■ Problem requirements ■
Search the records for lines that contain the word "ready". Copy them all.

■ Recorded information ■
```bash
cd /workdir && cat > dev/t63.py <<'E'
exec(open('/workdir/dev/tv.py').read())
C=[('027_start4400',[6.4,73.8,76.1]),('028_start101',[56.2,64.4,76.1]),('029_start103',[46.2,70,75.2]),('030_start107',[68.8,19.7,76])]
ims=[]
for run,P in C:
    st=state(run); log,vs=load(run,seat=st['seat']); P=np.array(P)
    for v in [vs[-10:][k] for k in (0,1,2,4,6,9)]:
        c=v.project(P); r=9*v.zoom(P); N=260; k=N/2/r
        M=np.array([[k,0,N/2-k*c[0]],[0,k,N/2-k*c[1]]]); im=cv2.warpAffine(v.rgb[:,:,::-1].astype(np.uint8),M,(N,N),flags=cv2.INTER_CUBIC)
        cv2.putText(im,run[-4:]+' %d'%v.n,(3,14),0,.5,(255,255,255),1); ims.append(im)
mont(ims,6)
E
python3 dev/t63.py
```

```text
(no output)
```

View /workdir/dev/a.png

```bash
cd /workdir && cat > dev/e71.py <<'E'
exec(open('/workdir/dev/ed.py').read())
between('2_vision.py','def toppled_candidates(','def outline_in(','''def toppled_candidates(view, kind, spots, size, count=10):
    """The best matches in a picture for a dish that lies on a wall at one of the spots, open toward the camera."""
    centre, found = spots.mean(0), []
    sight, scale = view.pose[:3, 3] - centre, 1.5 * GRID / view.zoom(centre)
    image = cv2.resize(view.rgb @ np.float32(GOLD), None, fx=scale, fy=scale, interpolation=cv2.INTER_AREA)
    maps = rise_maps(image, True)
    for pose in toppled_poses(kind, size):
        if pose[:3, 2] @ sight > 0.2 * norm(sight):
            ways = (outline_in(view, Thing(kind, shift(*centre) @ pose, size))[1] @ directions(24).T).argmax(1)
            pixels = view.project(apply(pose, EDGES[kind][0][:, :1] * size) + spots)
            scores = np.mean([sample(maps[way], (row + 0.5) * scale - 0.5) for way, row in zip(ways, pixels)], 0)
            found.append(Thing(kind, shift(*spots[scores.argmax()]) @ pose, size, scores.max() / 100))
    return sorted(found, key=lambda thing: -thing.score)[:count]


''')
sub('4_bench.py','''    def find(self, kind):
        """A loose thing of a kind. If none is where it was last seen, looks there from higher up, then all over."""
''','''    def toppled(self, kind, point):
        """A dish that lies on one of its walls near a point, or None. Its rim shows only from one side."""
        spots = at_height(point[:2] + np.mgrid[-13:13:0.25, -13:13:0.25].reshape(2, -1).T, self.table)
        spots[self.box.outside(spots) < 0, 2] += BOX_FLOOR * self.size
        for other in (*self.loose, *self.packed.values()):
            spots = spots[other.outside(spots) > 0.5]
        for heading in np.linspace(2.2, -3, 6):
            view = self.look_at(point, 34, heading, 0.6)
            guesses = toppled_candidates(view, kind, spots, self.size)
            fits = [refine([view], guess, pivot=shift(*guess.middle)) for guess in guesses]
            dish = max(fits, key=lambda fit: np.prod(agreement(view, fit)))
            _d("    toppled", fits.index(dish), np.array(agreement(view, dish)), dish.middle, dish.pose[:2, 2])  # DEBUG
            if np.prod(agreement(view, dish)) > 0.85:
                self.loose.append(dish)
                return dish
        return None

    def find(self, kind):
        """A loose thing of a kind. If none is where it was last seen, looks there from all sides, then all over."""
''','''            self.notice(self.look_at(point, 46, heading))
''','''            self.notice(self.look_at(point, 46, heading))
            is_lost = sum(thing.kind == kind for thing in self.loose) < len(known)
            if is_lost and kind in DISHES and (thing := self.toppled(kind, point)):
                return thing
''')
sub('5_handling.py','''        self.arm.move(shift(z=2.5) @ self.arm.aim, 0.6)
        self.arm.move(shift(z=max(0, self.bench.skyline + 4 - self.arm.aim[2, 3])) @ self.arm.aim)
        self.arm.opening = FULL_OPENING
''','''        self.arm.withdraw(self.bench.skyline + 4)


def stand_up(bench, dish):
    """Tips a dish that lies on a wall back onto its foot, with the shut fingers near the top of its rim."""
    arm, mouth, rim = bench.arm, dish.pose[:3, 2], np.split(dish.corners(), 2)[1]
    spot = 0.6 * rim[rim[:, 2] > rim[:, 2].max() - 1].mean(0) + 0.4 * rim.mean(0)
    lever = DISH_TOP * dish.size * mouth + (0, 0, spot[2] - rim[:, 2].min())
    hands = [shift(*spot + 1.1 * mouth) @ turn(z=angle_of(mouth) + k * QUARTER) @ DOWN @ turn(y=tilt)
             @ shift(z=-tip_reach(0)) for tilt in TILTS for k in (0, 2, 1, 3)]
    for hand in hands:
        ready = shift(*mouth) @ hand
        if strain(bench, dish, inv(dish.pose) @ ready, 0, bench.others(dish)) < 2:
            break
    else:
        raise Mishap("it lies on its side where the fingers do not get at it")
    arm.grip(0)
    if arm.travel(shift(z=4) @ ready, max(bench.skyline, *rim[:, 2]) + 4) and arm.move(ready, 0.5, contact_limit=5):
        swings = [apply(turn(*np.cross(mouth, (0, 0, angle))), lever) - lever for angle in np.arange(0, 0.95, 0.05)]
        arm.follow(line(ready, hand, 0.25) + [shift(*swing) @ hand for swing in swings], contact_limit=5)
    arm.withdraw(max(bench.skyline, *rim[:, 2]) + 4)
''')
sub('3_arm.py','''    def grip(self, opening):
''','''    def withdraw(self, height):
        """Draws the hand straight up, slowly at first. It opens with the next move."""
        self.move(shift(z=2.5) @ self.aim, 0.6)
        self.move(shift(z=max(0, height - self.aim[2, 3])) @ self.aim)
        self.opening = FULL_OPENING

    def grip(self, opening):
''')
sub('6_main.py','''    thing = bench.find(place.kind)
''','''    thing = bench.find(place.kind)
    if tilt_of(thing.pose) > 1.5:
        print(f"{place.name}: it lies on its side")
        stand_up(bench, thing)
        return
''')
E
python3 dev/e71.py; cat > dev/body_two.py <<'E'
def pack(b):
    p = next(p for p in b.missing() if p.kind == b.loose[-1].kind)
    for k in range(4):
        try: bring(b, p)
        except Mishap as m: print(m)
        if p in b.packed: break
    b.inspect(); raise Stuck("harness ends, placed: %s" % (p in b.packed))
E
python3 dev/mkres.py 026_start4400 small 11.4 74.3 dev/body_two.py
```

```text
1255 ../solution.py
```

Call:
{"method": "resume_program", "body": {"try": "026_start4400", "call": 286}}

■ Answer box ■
        ready = shift(*mouth) @ hand
        if strain(bench, dish, inv(dish.pose) @ ready, 0, bench.others(dish)) < 2:
    if arm.travel(shift(z=4) @ ready, max(bench.skyline, *rim[:, 2]) + 4) and arm.move(ready, 0.5, contact_limit=5):
        arm.follow(line(ready, hand, 0.25) + [shift(*swing) @ hand for swing in swings], contact_limit=5)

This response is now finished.